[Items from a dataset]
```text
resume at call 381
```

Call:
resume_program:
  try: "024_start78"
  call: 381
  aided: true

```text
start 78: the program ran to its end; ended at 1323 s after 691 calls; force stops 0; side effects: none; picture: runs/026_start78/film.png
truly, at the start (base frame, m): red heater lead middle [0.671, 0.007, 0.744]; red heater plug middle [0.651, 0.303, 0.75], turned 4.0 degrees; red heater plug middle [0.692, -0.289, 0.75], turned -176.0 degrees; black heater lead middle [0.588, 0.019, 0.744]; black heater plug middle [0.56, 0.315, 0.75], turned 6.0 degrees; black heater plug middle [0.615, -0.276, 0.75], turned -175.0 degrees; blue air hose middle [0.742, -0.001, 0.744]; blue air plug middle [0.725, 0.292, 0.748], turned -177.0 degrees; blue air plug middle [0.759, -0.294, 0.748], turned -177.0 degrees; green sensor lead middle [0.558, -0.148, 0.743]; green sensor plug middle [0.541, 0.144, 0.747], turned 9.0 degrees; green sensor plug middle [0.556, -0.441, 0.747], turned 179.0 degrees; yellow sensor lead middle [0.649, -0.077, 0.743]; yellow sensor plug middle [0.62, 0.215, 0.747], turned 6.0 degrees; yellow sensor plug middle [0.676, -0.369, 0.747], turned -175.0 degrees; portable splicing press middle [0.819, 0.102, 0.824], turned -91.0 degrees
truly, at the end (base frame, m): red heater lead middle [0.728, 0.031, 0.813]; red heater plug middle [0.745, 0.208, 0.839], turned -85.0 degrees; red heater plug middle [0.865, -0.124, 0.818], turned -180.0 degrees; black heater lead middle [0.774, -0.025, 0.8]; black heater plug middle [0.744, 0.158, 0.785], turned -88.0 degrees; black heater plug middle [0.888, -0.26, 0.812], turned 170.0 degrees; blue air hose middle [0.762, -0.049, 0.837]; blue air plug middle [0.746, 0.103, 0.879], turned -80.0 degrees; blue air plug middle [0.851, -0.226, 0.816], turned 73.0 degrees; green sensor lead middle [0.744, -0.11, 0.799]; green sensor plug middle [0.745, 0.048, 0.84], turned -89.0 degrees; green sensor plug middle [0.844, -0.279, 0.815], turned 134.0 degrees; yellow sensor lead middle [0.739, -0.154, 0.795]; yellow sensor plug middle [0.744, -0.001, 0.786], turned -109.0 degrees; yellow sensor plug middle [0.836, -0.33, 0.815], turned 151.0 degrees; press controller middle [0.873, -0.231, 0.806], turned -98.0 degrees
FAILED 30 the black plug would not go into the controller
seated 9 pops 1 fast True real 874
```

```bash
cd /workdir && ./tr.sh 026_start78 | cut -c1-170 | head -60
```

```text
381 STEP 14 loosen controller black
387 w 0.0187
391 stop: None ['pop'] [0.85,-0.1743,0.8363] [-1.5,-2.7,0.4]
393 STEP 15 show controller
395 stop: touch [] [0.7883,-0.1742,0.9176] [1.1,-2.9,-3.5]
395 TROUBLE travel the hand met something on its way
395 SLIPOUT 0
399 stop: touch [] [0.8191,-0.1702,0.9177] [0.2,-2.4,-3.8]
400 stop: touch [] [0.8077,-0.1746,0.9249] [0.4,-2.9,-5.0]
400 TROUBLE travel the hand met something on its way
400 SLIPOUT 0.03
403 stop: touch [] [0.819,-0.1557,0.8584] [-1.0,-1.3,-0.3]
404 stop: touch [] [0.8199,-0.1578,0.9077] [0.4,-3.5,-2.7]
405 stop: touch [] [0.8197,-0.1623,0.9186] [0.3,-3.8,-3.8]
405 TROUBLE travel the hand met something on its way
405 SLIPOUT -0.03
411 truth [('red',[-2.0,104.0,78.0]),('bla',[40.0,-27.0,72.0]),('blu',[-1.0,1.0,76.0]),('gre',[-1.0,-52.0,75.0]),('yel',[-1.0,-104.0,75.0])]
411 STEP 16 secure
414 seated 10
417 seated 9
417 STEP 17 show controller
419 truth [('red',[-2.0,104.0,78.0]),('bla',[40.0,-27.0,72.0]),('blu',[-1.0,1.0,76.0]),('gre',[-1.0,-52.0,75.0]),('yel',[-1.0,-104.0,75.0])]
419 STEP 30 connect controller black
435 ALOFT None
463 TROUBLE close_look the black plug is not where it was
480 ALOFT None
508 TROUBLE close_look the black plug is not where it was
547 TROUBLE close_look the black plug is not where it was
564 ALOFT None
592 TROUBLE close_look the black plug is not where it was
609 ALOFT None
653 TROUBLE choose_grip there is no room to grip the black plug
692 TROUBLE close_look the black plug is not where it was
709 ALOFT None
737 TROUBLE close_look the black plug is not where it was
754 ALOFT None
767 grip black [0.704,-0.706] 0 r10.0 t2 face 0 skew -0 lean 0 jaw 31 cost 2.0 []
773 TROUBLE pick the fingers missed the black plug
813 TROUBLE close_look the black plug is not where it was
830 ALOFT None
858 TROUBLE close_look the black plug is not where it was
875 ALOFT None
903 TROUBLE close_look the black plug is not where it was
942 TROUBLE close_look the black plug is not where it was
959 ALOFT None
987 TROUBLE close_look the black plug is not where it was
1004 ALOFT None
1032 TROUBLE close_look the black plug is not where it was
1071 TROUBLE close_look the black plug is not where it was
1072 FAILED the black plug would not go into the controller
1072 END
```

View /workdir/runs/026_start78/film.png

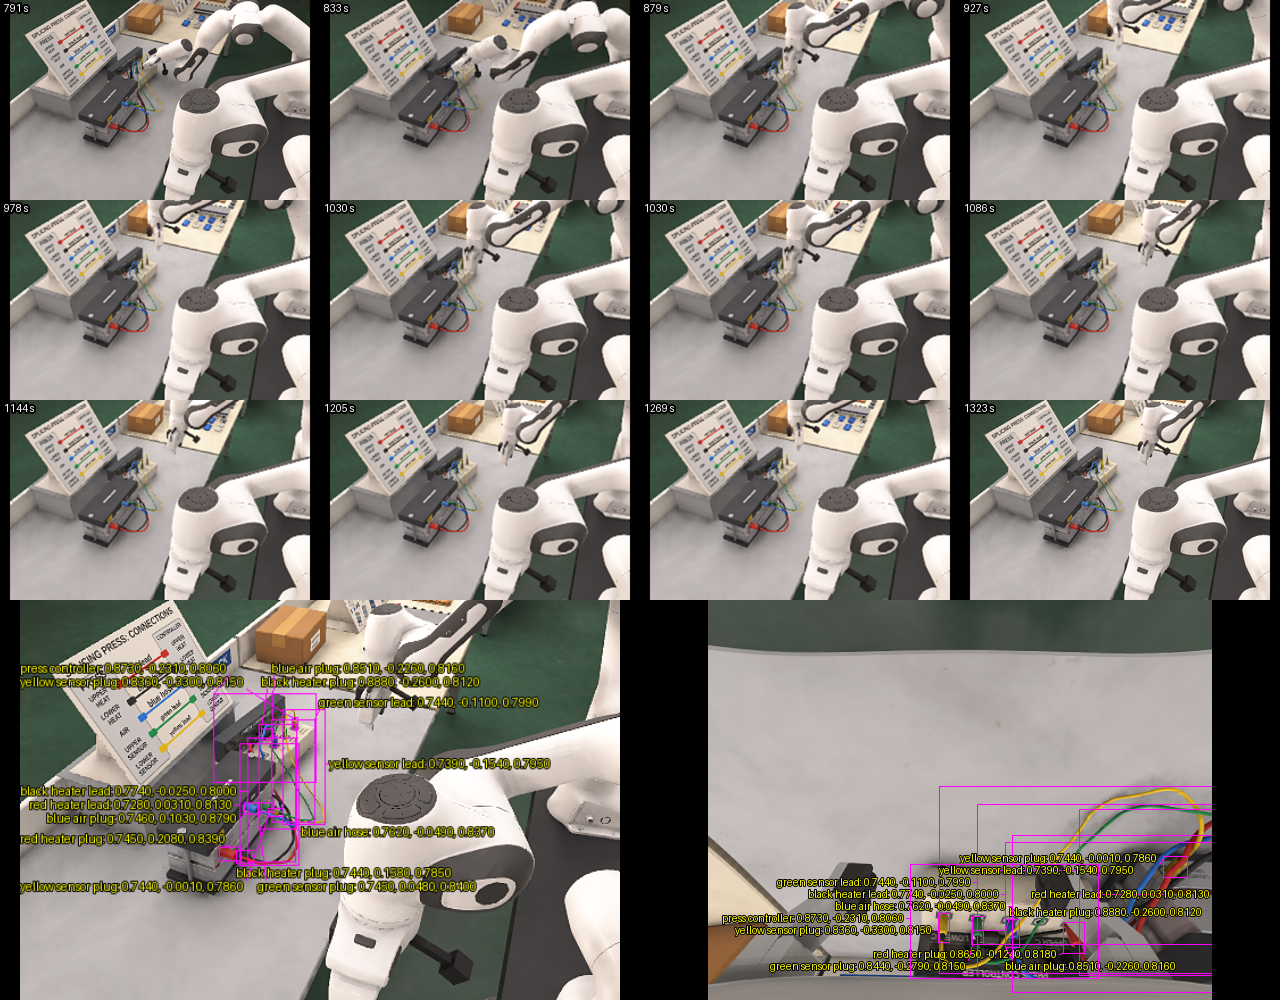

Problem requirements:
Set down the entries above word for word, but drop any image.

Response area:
```text
resume at call 381
```

Call:
resume_program:
  try: "024_start78"
  call: 381
  aided: true

```text
start 78: the program ran to its end; ended at 1323 s after 691 calls; force stops 0; side effects: none; picture: runs/026_start78/film.png
truly, at the start (base frame, m): red heater lead middle [0.671, 0.007, 0.744]; red heater plug middle [0.651, 0.303, 0.75], turned 4.0 degrees; red heater plug middle [0.692, -0.289, 0.75], turned -176.0 degrees; black heater lead middle [0.588, 0.019, 0.744]; black heater plug middle [0.56, 0.315, 0.75], turned 6.0 degrees; black heater plug middle [0.615, -0.276, 0.75], turned -175.0 degrees; blue air hose middle [0.742, -0.001, 0.744]; blue air plug middle [0.725, 0.292, 0.748], turned -177.0 degrees; blue air plug middle [0.759, -0.294, 0.748], turned -177.0 degrees; green sensor lead middle [0.558, -0.148, 0.743]; green sensor plug middle [0.541, 0.144, 0.747], turned 9.0 degrees; green sensor plug middle [0.556, -0.441, 0.747], turned 179.0 degrees; yellow sensor lead middle [0.649, -0.077, 0.743]; yellow sensor plug middle [0.62, 0.215, 0.747], turned 6.0 degrees; yellow sensor plug middle [0.676, -0.369, 0.747], turned -175.0 degrees; portable splicing press middle [0.819, 0.102, 0.824], turned -91.0 degrees
truly, at the end (base frame, m): red heater lead middle [0.728, 0.031, 0.813]; red heater plug middle [0.745, 0.208, 0.839], turned -85.0 degrees; red heater plug middle [0.865, -0.124, 0.818], turned -180.0 degrees; black heater lead middle [0.774, -0.025, 0.8]; black heater plug middle [0.744, 0.158, 0.785], turned -88.0 degrees; black heater plug middle [0.888, -0.26, 0.812], turned 170.0 degrees; blue air hose middle [0.762, -0.049, 0.837]; blue air plug middle [0.746, 0.103, 0.879], turned -80.0 degrees; blue air plug middle [0.851, -0.226, 0.816], turned 73.0 degrees; green sensor lead middle [0.744, -0.11, 0.799]; green sensor plug middle [0.745, 0.048, 0.84], turned -89.0 degrees; green sensor plug middle [0.844, -0.279, 0.815], turned 134.0 degrees; yellow sensor lead middle [0.739, -0.154, 0.795]; yellow sensor plug middle [0.744, -0.001, 0.786], turned -109.0 degrees; yellow sensor plug middle [0.836, -0.33, 0.815], turned 151.0 degrees; press controller middle [0.873, -0.231, 0.806], turned -98.0 degrees
FAILED 30 the black plug would not go into the controller
seated 9 pops 1 fast True real 874
```

```bash
cd /workdir && ./tr.sh 026_start78 | cut -c1-170 | head -60
```

```text
381 STEP 14 loosen controller black
387 w 0.0187
391 stop: None ['pop'] [0.85,-0.1743,0.8363] [-1.5,-2.7,0.4]
393 STEP 15 show controller
395 stop: touch [] [0.7883,-0.1742,0.9176] [1.1,-2.9,-3.5]
395 TROUBLE travel the hand met something on its way
395 SLIPOUT 0
399 stop: touch [] [0.8191,-0.1702,0.9177] [0.2,-2.4,-3.8]
400 stop: touch [] [0.8077,-0.1746,0.9249] [0.4,-2.9,-5.0]
400 TROUBLE travel the hand met something on its way
400 SLIPOUT 0.03
403 stop: touch [] [0.819,-0.1557,0.8584] [-1.0,-1.3,-0.3]
404 stop: touch [] [0.8199,-0.1578,0.9077] [0.4,-3.5,-2.7]
405 stop: touch [] [0.8197,-0.1623,0.9186] [0.3,-3.8,-3.8]
405 TROUBLE travel the hand met something on its way
405 SLIPOUT -0.03
411 truth [('red',[-2.0,104.0,78.0]),('bla',[40.0,-27.0,72.0]),('blu',[-1.0,1.0,76.0]),('gre',[-1.0,-52.0,75.0]),('yel',[-1.0,-104.0,75.0])]
411 STEP 16 secure
414 seated 10
417 seated 9
417 STEP 17 show controller
419 truth [('red',[-2.0,104.0,78.0]),('bla',[40.0,-27.0,72.0]),('blu',[-1.0,1.0,76.0]),('gre',[-1.0,-52.0,75.0]),('yel',[-1.0,-104.0,75.0])]
419 STEP 30 connect controller black
435 ALOFT None
463 TROUBLE close_look the black plug is not where it was
480 ALOFT None
508 TROUBLE close_look the black plug is not where it was
547 TROUBLE close_look the black plug is not where it was
564 ALOFT None
592 TROUBLE close_look the black plug is not where it was
609 ALOFT None
653 TROUBLE choose_grip there is no room to grip the black plug
692 TROUBLE close_look the black plug is not where it was
709 ALOFT None
737 TROUBLE close_look the black plug is not where it was
754 ALOFT None
767 grip black [0.704,-0.706] 0 r10.0 t2 face 0 skew -0 lean 0 jaw 31 cost 2.0 []
773 TROUBLE pick the fingers missed the black plug
813 TROUBLE close_look the black plug is not where it was
830 ALOFT None
858 TROUBLE close_look the black plug is not where it was
875 ALOFT None
903 TROUBLE close_look the black plug is not where it was
942 TROUBLE close_look the black plug is not where it was
959 ALOFT None
987 TROUBLE close_look the black plug is not where it was
1004 ALOFT None
1032 TROUBLE close_look the black plug is not where it was
1071 TROUBLE close_look the black plug is not where it was
1072 FAILED the black plug would not go into the controller
1072 END
```

View /workdir/runs/026_start78/film.png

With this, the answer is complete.